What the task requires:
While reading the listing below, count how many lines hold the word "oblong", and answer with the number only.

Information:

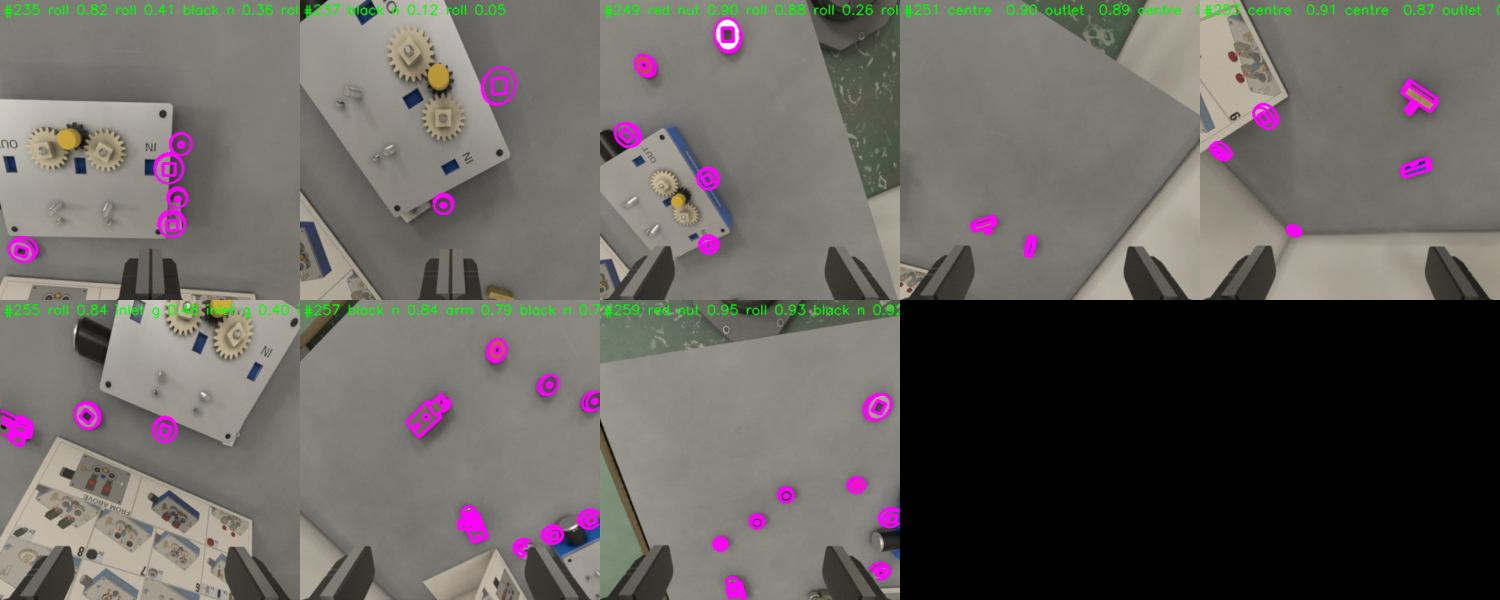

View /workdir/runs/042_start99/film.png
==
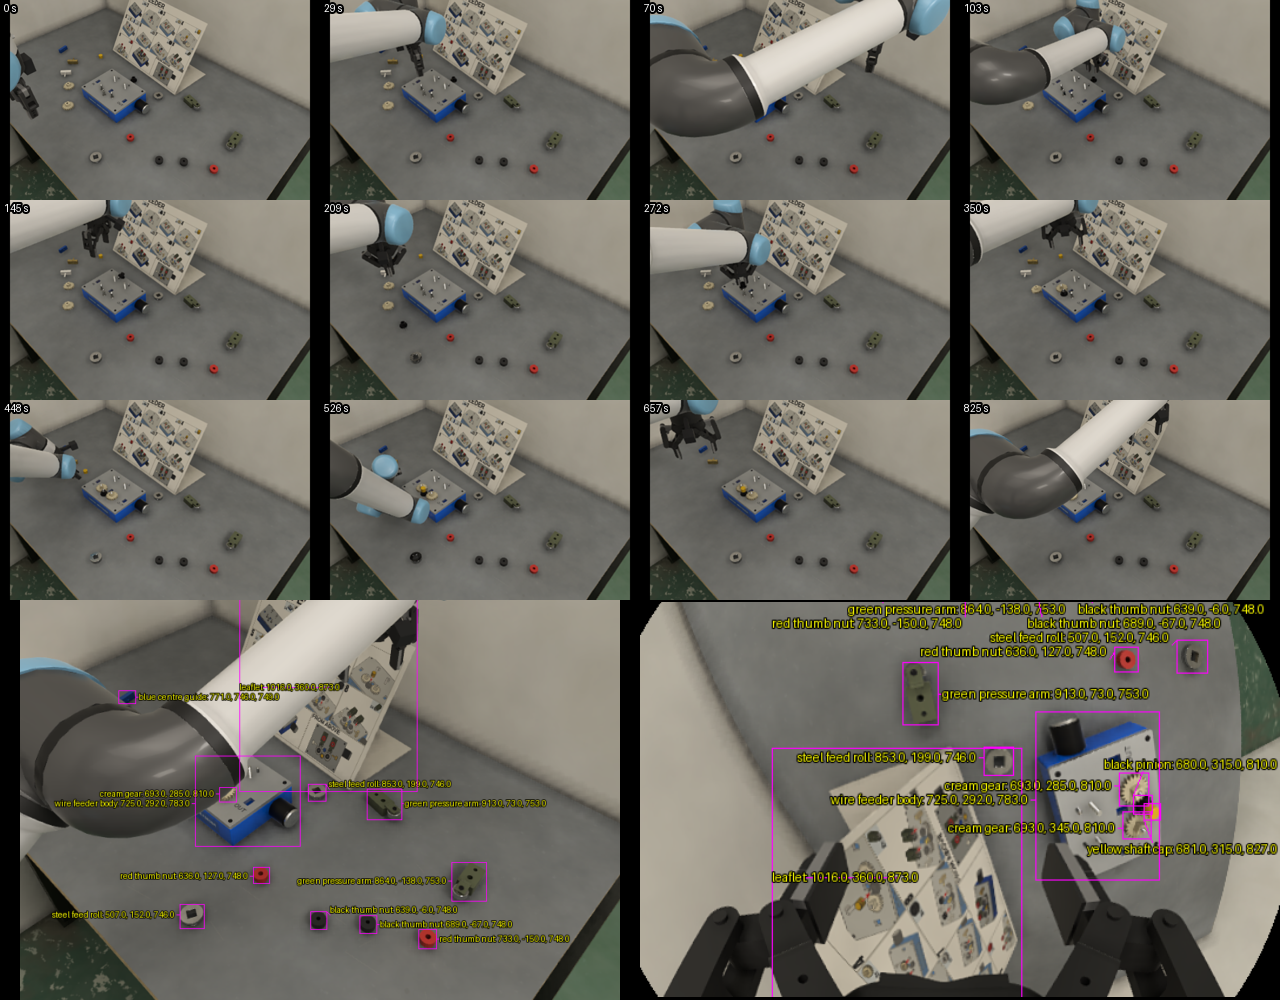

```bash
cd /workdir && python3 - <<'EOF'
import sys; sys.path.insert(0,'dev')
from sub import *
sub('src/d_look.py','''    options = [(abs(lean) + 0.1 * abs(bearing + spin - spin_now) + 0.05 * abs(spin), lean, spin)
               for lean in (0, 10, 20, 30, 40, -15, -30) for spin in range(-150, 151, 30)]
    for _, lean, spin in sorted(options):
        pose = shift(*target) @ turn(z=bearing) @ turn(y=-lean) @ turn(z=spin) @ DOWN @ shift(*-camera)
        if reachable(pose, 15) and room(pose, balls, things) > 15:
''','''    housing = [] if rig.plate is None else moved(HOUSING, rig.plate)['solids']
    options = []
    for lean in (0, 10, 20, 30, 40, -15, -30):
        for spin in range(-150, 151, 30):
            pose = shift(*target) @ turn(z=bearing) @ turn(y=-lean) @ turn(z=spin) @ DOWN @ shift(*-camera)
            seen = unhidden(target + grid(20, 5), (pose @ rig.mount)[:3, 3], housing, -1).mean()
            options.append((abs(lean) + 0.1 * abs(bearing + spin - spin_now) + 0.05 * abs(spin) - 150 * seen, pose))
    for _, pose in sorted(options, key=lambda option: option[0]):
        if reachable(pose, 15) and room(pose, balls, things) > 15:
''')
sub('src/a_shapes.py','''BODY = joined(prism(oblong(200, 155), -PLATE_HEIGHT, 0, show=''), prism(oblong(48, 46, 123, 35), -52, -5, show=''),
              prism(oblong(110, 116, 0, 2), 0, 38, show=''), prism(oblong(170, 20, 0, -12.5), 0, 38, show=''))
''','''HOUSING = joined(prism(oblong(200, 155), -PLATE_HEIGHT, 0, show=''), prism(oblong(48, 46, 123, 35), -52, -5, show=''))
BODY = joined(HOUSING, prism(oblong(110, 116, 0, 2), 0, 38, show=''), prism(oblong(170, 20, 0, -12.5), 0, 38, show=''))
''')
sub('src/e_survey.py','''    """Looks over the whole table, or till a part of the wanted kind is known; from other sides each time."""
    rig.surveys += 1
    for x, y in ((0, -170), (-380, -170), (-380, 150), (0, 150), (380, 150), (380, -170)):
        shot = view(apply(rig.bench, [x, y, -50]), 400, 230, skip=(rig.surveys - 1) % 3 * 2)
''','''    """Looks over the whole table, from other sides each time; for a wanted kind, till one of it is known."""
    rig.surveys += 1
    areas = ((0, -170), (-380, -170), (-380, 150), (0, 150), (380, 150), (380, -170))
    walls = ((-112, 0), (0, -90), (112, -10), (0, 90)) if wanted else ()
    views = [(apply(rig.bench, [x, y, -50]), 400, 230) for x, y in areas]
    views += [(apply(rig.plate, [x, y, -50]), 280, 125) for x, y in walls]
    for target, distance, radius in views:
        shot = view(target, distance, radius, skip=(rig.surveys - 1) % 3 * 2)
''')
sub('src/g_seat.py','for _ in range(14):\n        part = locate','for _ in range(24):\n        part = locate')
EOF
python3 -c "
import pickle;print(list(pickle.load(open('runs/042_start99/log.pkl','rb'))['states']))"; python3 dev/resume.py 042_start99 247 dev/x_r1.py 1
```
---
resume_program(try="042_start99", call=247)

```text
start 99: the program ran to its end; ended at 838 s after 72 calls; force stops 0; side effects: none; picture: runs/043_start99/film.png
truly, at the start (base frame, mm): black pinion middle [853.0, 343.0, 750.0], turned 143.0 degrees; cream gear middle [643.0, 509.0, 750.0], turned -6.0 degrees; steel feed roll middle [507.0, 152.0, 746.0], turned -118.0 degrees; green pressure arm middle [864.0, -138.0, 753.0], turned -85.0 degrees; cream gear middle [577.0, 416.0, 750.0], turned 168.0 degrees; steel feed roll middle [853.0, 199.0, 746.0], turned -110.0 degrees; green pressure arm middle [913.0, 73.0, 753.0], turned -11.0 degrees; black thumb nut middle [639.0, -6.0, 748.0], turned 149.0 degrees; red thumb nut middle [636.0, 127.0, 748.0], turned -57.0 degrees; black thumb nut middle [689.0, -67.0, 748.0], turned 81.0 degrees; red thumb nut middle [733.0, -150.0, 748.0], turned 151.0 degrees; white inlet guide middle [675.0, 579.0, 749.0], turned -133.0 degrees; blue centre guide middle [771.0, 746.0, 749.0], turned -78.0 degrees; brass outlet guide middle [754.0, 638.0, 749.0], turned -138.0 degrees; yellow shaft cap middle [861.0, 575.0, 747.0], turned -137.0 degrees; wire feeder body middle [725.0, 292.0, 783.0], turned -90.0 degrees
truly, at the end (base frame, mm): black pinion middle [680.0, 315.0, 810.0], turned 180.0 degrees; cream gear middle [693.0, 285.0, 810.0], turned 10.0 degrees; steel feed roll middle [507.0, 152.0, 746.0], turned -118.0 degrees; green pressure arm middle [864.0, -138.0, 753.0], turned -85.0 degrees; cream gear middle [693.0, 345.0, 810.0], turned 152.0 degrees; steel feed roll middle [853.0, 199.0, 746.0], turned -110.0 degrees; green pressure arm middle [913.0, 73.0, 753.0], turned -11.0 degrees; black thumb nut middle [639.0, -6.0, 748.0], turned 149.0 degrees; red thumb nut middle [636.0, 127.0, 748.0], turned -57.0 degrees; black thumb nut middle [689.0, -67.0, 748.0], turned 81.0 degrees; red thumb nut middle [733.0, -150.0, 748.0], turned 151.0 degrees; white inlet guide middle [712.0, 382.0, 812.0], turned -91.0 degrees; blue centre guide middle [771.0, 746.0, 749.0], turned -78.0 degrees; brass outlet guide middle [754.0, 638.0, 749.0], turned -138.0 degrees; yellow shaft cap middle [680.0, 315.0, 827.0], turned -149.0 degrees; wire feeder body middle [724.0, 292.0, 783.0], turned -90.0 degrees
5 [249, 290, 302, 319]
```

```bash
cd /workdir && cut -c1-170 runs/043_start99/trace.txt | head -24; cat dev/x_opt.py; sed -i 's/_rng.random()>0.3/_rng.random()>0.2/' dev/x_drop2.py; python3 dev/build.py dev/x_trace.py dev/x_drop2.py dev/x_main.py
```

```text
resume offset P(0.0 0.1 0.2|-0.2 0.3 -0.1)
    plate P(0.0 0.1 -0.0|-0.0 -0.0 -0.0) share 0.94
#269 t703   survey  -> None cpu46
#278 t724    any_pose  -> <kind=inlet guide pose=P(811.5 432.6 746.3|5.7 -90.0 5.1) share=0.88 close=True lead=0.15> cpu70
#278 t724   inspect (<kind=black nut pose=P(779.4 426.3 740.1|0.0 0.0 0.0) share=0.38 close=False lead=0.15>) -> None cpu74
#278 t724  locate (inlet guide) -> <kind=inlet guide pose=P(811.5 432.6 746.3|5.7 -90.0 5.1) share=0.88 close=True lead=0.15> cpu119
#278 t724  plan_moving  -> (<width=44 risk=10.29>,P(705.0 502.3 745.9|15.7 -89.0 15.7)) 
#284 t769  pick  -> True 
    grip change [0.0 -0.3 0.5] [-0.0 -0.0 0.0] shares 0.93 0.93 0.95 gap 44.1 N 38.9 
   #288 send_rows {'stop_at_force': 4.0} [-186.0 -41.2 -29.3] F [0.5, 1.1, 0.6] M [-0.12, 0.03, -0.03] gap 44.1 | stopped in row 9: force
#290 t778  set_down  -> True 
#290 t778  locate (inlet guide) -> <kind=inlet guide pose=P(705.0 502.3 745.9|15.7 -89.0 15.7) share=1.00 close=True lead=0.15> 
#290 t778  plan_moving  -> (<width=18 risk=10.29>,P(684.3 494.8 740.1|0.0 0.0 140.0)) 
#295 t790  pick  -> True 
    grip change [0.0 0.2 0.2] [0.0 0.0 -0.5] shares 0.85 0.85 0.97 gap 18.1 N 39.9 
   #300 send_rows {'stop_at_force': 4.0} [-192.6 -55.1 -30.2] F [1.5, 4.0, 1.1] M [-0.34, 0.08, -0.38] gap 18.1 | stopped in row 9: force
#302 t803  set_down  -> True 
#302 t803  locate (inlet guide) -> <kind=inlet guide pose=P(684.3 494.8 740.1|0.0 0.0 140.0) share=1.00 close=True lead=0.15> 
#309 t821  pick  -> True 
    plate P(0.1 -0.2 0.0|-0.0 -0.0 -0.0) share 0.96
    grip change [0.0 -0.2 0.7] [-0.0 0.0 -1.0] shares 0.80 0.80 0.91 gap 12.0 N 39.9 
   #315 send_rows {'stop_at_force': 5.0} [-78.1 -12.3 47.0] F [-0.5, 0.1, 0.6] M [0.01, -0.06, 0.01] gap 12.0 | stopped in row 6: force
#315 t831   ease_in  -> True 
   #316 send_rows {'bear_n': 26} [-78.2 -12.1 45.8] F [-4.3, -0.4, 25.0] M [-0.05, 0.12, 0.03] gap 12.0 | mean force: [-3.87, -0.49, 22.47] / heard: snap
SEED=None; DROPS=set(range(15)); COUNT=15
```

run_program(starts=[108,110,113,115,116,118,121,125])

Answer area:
4